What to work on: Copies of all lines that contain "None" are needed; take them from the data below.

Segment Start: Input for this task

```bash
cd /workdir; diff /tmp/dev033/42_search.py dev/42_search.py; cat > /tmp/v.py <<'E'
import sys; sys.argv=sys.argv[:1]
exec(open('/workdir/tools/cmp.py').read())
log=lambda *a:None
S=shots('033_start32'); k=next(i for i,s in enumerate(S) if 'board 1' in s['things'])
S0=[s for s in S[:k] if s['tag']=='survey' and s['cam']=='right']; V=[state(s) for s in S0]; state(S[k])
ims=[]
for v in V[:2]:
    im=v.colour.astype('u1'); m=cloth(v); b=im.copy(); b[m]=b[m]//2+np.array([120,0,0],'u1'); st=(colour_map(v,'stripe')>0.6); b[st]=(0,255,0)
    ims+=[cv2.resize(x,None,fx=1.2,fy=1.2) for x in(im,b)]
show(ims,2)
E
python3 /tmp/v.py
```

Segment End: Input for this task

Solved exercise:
log=lambda *a:None
    ims+=[cv2.resize(x,None,fx=1.2,fy=1.2) for x in(im,b)]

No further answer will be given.